My first mouse

Some say the ubiquitous computer mouse was born 40 years ago in 1968 when SRI researcher Douglas Englebart demonstrated, in what author Steven Levy called “the mother of all demos,” not just a kludgey wooden-cased mouse, but the system of user interactivity based upon it. However, I can say with authority that the mouse had escaped Englebart’s Augementation Research Center some months before.

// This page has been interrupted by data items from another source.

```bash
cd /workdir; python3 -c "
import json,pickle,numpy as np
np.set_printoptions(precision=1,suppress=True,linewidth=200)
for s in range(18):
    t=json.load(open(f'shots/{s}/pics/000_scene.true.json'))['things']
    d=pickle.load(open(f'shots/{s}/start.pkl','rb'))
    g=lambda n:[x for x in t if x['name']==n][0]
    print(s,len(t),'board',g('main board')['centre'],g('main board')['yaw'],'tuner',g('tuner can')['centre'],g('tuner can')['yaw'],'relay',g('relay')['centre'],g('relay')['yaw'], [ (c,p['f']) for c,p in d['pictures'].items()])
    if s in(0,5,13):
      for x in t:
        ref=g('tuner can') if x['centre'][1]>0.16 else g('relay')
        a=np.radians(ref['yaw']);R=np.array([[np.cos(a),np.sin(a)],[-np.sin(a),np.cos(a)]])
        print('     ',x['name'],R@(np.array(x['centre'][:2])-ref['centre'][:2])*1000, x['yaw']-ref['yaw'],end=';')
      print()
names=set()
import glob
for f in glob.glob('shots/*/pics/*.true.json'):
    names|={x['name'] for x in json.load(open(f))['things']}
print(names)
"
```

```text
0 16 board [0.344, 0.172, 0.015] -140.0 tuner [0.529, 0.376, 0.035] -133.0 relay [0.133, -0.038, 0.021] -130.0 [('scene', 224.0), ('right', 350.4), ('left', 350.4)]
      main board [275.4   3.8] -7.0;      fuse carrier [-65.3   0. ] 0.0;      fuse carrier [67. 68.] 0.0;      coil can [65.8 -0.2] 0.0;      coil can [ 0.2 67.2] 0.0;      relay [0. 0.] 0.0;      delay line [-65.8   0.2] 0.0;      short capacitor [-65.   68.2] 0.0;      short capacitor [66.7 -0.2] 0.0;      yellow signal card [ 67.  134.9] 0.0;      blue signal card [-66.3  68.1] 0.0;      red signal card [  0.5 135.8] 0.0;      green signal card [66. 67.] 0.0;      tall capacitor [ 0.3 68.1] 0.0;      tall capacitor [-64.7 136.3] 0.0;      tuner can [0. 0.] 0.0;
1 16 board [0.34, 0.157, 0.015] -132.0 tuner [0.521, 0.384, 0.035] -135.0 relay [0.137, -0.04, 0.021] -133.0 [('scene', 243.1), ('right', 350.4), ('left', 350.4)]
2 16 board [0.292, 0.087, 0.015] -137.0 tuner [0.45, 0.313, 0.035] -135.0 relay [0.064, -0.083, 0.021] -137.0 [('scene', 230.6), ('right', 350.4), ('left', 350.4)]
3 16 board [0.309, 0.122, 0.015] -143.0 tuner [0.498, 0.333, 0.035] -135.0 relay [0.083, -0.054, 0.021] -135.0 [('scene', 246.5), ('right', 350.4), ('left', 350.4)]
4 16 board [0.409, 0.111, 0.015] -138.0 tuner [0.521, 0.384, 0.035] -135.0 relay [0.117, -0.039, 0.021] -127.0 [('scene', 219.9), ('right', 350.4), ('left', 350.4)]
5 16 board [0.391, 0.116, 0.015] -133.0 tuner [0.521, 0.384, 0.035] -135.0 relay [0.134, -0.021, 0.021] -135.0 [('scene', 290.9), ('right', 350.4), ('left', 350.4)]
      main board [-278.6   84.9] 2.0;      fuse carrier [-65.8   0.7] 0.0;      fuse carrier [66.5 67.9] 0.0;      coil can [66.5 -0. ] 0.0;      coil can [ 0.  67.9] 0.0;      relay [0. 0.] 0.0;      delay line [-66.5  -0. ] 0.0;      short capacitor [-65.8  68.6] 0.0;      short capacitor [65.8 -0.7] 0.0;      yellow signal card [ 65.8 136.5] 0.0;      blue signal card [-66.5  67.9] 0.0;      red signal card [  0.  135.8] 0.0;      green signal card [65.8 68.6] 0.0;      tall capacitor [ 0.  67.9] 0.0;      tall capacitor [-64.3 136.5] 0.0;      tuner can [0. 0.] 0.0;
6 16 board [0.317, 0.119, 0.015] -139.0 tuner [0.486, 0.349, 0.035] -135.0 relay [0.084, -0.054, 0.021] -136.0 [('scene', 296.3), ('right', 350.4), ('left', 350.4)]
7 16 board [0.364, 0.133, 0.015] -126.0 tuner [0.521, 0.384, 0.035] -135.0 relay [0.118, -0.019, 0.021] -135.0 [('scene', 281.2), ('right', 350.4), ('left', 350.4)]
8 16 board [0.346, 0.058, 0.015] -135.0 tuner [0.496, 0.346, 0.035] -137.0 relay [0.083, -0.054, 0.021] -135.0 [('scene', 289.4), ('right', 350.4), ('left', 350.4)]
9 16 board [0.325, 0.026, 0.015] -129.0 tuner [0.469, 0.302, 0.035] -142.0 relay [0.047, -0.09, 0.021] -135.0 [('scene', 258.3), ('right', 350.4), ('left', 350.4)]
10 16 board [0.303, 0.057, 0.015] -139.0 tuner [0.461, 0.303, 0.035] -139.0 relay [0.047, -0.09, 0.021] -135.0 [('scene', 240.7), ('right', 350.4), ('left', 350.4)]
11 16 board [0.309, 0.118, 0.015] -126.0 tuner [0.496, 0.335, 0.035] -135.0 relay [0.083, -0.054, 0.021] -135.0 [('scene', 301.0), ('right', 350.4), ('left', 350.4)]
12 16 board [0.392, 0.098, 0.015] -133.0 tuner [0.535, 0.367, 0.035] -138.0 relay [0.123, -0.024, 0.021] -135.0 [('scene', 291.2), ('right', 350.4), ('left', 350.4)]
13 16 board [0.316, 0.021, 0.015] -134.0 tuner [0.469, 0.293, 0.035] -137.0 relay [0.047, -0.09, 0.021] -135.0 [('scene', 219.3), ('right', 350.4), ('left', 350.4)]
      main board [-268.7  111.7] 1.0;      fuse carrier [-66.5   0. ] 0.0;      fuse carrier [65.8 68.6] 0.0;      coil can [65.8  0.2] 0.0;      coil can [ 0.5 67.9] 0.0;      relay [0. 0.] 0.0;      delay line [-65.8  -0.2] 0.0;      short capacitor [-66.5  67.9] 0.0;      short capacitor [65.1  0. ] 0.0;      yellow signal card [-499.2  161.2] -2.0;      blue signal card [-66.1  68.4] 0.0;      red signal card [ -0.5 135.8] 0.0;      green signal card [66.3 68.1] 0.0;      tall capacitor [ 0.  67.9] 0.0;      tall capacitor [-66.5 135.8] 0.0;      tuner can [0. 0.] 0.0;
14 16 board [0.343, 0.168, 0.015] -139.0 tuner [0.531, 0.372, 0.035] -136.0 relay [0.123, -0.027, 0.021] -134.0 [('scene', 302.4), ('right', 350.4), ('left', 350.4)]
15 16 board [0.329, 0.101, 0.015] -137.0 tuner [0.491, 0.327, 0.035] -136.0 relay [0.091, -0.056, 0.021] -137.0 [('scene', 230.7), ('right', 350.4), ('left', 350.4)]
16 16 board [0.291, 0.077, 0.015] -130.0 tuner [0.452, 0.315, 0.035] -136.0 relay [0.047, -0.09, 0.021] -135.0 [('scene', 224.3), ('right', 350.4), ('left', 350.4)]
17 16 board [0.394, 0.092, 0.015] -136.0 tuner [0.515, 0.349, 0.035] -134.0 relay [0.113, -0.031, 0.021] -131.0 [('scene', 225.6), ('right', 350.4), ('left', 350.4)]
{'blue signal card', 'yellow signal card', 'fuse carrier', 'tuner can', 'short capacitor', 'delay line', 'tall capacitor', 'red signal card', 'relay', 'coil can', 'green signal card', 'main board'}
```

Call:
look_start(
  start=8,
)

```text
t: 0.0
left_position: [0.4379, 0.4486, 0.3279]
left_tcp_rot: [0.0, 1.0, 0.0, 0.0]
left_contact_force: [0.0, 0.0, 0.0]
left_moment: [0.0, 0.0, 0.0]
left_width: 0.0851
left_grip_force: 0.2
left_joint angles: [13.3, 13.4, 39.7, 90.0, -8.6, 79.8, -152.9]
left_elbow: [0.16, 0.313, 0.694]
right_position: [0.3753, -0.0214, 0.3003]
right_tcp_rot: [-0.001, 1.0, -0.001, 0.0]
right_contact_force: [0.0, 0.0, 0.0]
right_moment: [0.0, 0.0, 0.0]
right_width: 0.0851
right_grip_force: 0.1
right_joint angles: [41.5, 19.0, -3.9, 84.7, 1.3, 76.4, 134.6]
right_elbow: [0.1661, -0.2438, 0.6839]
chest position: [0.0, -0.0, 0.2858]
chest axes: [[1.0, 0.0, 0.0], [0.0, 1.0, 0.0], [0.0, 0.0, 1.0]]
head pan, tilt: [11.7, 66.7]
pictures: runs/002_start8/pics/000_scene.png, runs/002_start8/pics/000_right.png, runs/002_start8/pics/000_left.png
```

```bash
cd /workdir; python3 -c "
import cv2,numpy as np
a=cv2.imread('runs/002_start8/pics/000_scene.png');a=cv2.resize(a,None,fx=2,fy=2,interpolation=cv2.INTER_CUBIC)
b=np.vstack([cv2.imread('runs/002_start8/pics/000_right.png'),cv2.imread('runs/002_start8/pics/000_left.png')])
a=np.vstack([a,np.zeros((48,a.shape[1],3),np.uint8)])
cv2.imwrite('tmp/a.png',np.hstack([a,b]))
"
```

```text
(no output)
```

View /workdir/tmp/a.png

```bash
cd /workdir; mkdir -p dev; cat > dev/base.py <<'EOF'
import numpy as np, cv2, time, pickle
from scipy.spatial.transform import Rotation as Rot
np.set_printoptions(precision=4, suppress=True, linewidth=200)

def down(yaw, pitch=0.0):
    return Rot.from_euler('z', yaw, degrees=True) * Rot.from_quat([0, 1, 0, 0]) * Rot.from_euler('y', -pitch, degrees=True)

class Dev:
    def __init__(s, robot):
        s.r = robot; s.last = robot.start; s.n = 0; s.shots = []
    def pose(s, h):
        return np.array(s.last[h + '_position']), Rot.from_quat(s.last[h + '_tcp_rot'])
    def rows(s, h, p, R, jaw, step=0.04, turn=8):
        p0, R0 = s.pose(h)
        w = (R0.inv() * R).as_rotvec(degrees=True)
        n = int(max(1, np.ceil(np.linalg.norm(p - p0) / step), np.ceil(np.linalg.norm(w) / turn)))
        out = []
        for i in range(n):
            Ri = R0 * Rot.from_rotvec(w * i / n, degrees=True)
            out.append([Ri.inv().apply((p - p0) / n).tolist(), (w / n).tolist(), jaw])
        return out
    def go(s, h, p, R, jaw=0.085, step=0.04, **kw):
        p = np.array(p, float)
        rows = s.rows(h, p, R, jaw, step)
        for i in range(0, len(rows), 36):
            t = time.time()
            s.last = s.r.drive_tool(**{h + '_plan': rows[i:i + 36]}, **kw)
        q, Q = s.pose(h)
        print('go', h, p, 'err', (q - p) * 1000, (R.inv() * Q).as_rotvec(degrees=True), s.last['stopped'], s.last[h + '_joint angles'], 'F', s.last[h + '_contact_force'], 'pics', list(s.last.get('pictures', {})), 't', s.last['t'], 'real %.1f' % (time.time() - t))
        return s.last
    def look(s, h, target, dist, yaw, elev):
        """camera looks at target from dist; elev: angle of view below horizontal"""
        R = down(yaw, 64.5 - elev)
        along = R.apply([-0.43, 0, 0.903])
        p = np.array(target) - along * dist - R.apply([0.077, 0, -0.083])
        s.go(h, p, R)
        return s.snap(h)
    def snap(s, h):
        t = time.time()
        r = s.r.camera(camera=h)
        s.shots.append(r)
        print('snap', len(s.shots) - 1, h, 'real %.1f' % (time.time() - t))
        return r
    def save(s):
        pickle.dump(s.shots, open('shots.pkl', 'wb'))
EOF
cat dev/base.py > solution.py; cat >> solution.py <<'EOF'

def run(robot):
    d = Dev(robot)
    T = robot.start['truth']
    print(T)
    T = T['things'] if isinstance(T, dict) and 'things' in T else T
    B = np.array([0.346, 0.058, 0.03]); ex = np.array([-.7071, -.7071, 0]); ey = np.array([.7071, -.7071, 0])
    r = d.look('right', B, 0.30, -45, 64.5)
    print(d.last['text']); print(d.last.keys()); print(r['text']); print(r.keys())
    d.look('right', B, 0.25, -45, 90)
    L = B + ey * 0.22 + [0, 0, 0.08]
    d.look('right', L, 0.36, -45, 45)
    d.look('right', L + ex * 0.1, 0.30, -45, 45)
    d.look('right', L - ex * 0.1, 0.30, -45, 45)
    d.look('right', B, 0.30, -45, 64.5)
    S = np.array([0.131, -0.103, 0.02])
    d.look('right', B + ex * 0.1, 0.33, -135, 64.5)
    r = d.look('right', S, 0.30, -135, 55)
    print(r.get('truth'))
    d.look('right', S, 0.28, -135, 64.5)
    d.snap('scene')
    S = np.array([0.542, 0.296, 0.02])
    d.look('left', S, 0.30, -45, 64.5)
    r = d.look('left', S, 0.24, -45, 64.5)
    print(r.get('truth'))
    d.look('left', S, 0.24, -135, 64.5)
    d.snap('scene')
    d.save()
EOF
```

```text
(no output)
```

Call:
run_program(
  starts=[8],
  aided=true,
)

Lawrence Livermore's PDP-1 installation

In September 1966 I began working at my first job after grad school. I hired into the engineering group supporting Lawrence Radiation Lab’s computer center with visions of working on the supercomputer (for the time) time-sharing system being assembled. My boss, Bob Wyman, however, gave me a wire-wrap tool and pointed me at the PDP-1 with the goal of designing and building an interface to a mouse George Michael was having built. George had seen Englebart’s work, and wanted a mouse to “play with.” My assignment was to design a two-channel A-D converter to digitize the x and y analog signals for the two potentiometers in the mouse. I don’t recall how long this took, but I think I made a good showing with my first project. For sure, the mouse was functional on the PDP-1 in early 1967.

Not long after I completed the mouse interface I transferred to a smaller engineering group supporting nuclear chemistry labs, so I’m not sure how much the mouse was ever used on the PDP-1, and getting all wrapped up in the laboratory automation that minicomputers ushered in, I paid no more attention to the user interface issues that Englebart was pioneering.

In 1984, the mouse became a permanent fixture in my personal computing environment when I bought an Apple Macintosh.